Title: Emotion
Artiste: Carly Rae Jepsen
Genre: Pop
Familiarity: Zero, though I have heard of her
1. Run away with me: Nice catchy pop song. No autotune which is nice, and the bass is supercool. Pleasant song, nice beat. Her voice is very sexy indeed.
2. Emotion: This one's a little more Janet Jacksonesque when it opens, but it changes into a more solid melody when it hits the chorus. Kind of reminds me of acts like Johnny Hates Jazz and Curiosity Killed the Cat, only, you know, better. Yeah, I'm that old. Touches of Kylie in there too.
3. I really like you: This sounds very like early Miley, but has a nice sort of semi-rock backing. It's cute. Oh cool: she writes her own songs. Good for her.
4. Gimmie love: Ballad? Got a slower feel to it, nice synth, very sort of dark. But not a ballad. Slower certainly than the other tracks. Sort of a marching beat. Catchy if a little simplistic.
5. All that: This is the first ballad. And it's pretty damn beautiful. Sense of 70s soul in it. The descending keyboard riff is cool.
6. Boy problems: The spoken bit at the start is cringeworthy; song's a bit throwaway. Is that brass?

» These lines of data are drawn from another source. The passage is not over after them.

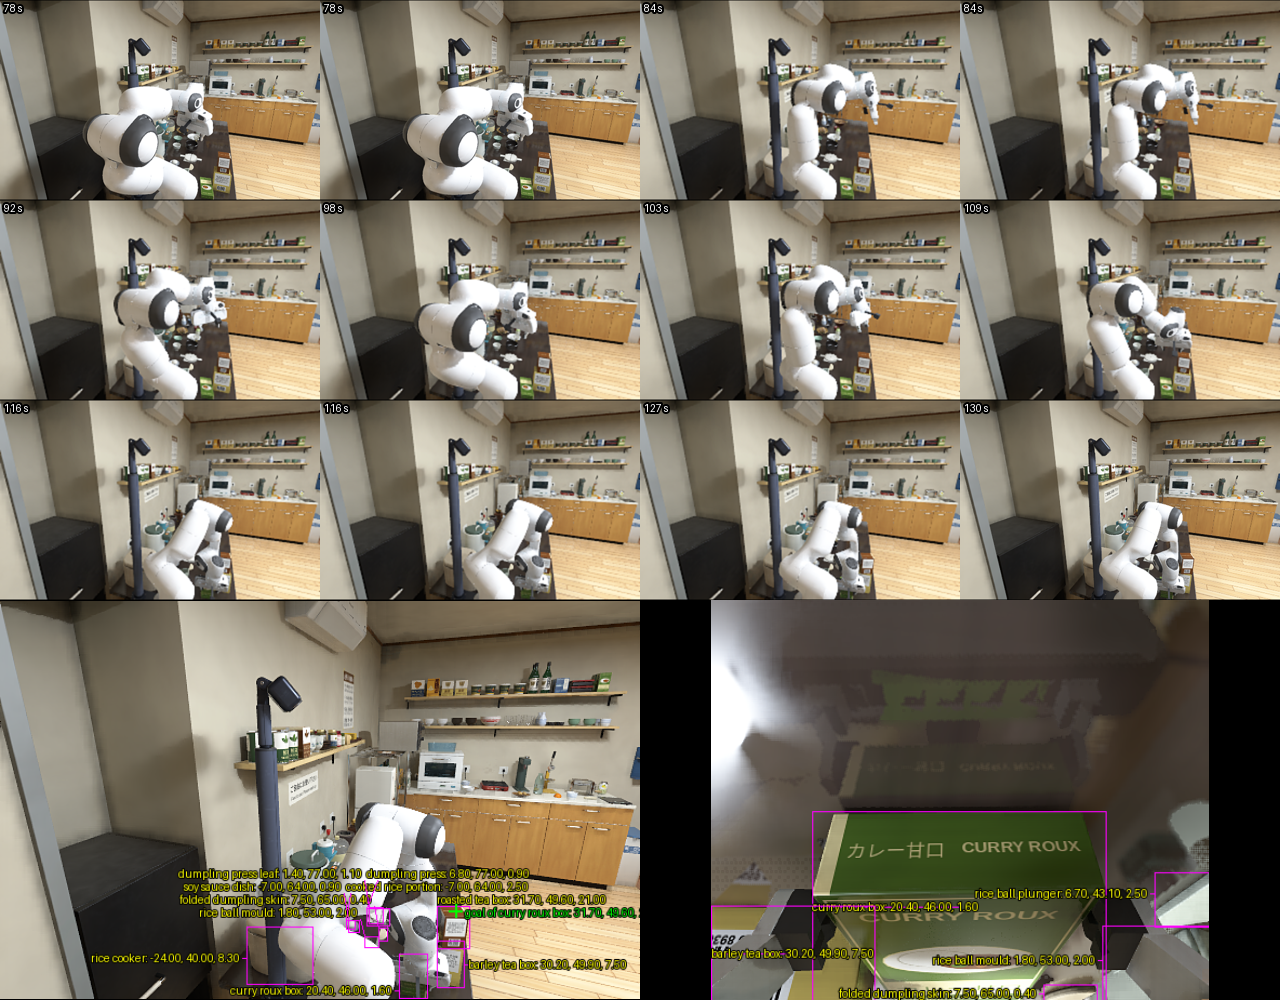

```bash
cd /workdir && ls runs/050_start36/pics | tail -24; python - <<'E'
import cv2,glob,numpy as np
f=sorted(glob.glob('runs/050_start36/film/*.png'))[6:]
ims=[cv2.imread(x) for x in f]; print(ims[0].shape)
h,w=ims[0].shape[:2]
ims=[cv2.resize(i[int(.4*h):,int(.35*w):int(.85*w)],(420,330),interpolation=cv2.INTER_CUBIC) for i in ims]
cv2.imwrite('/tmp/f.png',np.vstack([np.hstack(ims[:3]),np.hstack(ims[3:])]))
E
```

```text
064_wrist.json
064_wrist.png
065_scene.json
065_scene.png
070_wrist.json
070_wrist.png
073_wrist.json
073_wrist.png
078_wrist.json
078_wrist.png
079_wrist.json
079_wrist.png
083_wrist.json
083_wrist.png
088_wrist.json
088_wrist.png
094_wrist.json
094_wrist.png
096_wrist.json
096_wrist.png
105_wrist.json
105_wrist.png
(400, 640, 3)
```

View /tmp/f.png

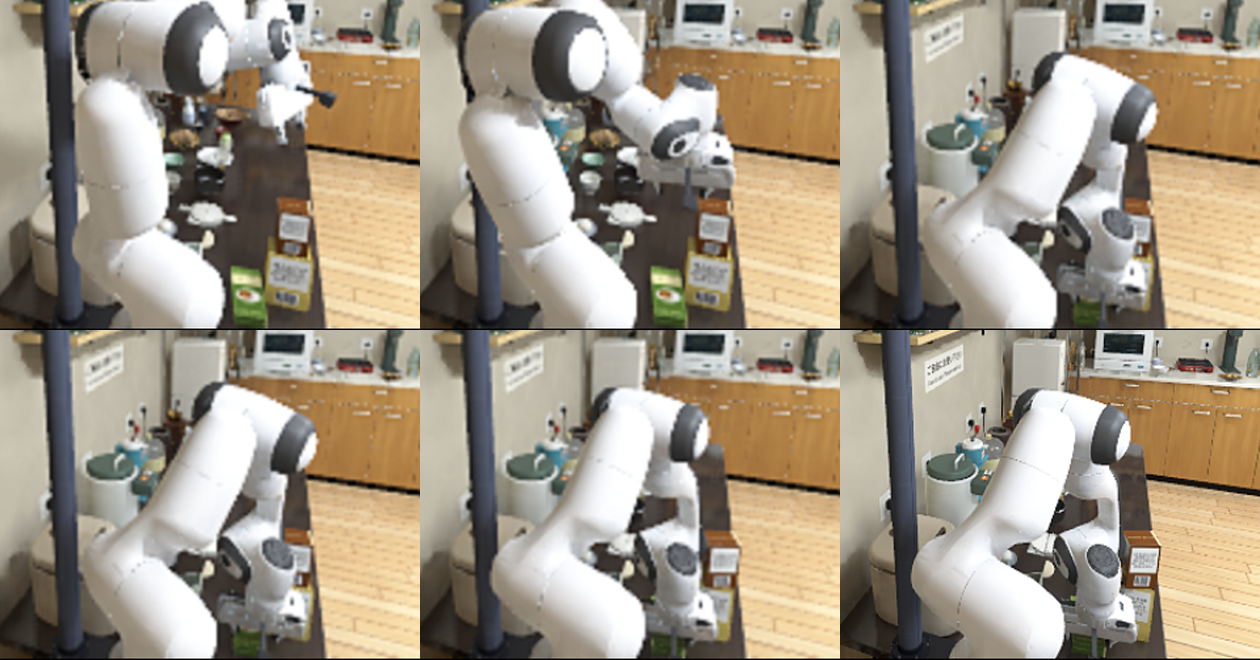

7. Making the most of the night: This one's a lot better. I like the juxtaposition between the verses (soft and laidback) and the chorus (pumping and dancing)
8. Your type: Almost a striding, swaggering, rocky beat to this. Interesting guitar work. Like the lyrical idea too, quite refreshing. Yeah, went downstairs after this track and it was playing in my head, and not in a bad way.
9. Let's get lost: Started out quite lightweight but then kicked up. This may be another blue. Yeah it is. Wolves at the end?
10. L A Hallucinations: Oh god no! I don't like this at all. The kind of almost videogame pop song I hate. Make it stop!
11. Warm blood: Yeah, don't like this one either. What's the ****ing vocoder bit? Jesus. This album has taken a terrible turn at the end. Yuck.
12. When I needed you: Well the final track rescues it. Assumed this would be a ballad. Was wrong. Good closer, quite powerful.
End result: A decent pop album, and I'd probably listen to her other stuff now. I have a sort of inbuilt distrust of and disdain for X-Factor/Idol pop stars, but I could be persuaded to listen to this one some more, and she certainly seems to be finding her own identity and existing outside of and independent of the powerful forces of manipulation many of these often one-album-wonders end up struggling under.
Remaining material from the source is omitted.